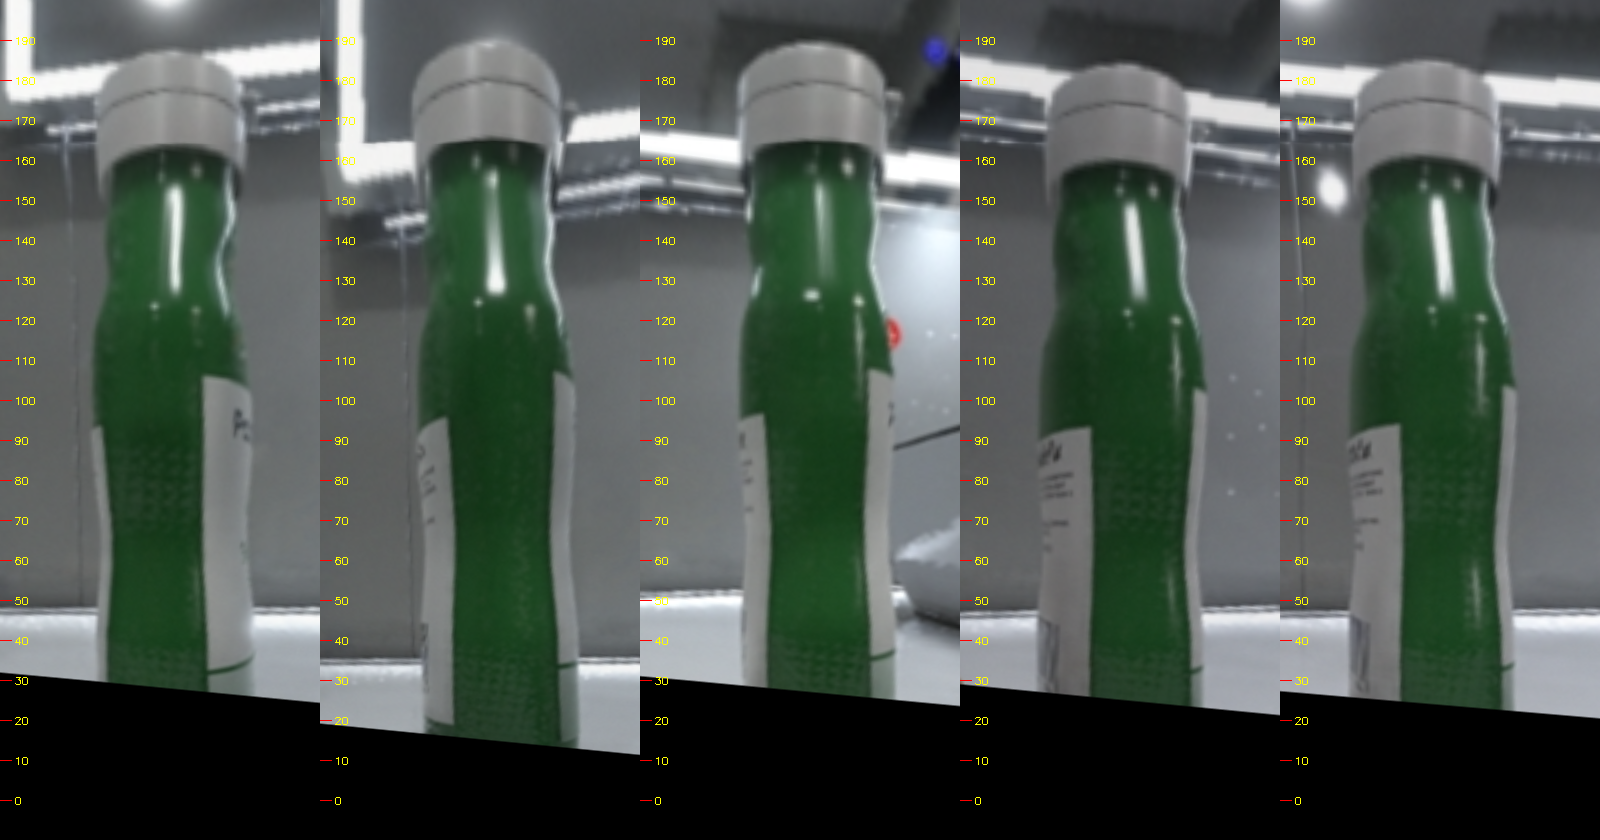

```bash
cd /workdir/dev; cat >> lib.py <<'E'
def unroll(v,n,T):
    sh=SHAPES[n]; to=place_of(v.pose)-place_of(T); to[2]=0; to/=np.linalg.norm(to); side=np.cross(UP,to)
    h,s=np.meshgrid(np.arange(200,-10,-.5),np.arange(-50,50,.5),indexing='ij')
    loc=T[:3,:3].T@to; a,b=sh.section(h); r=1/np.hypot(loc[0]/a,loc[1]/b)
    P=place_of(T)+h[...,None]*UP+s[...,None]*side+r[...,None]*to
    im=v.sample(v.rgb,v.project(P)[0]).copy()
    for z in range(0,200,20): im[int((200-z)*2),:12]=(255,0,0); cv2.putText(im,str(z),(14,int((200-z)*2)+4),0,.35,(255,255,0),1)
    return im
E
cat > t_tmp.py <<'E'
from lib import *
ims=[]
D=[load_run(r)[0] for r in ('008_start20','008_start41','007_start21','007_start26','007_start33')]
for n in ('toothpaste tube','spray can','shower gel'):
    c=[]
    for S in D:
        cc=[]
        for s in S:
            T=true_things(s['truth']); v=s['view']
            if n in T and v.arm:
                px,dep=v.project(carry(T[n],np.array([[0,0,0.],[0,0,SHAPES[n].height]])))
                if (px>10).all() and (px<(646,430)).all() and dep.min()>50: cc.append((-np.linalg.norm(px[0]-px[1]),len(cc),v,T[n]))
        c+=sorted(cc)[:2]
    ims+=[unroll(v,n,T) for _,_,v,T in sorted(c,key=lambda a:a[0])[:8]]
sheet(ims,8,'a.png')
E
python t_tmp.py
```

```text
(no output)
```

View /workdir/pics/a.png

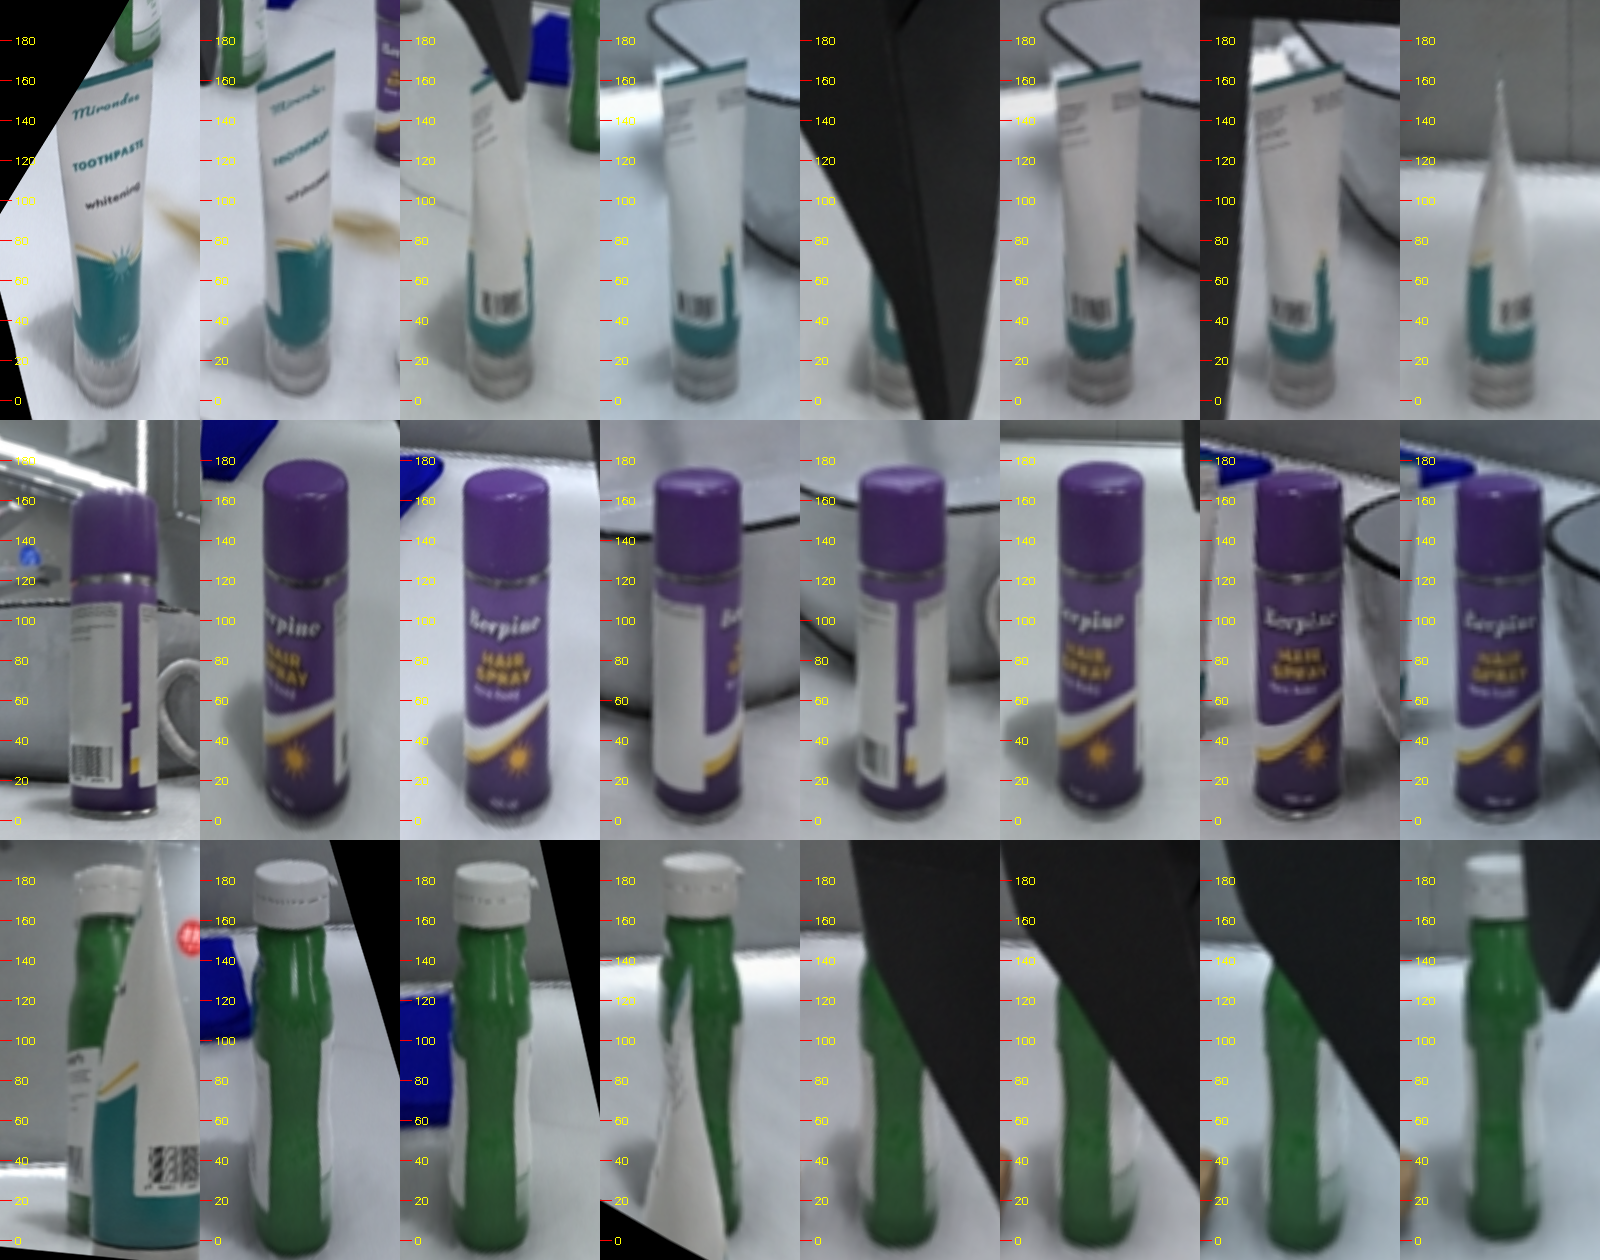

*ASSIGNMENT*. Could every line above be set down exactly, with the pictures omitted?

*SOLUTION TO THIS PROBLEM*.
```bash
cd /workdir/dev; cat >> lib.py <<'E'
def unroll(v,n,T):
    sh=SHAPES[n]; to=place_of(v.pose)-place_of(T); to[2]=0; to/=np.linalg.norm(to); side=np.cross(UP,to)
    h,s=np.meshgrid(np.arange(200,-10,-.5),np.arange(-50,50,.5),indexing='ij')
    loc=T[:3,:3].T@to; a,b=sh.section(h); r=1/np.hypot(loc[0]/a,loc[1]/b)
    P=place_of(T)+h[...,None]*UP+s[...,None]*side+r[...,None]*to
    im=v.sample(v.rgb,v.project(P)[0]).copy()
    for z in range(0,200,20): im[int((200-z)*2),:12]=(255,0,0); cv2.putText(im,str(z),(14,int((200-z)*2)+4),0,.35,(255,255,0),1)
    return im
E
cat > t_tmp.py <<'E'
from lib import *
ims=[]
D=[load_run(r)[0] for r in ('008_start20','008_start41','007_start21','007_start26','007_start33')]
for n in ('toothpaste tube','spray can','shower gel'):
    c=[]
    for S in D:
        cc=[]
        for s in S:
            T=true_things(s['truth']); v=s['view']
            if n in T and v.arm:
                px,dep=v.project(carry(T[n],np.array([[0,0,0.],[0,0,SHAPES[n].height]])))
                if (px>10).all() and (px<(646,430)).all() and dep.min()>50: cc.append((-np.linalg.norm(px[0]-px[1]),len(cc),v,T[n]))
        c+=sorted(cc)[:2]
    ims+=[unroll(v,n,T) for _,_,v,T in sorted(c,key=lambda a:a[0])[:8]]
sheet(ims,8,'a.png')
E
python t_tmp.py
```

```text
(no output)
```

View /workdir/pics/a.png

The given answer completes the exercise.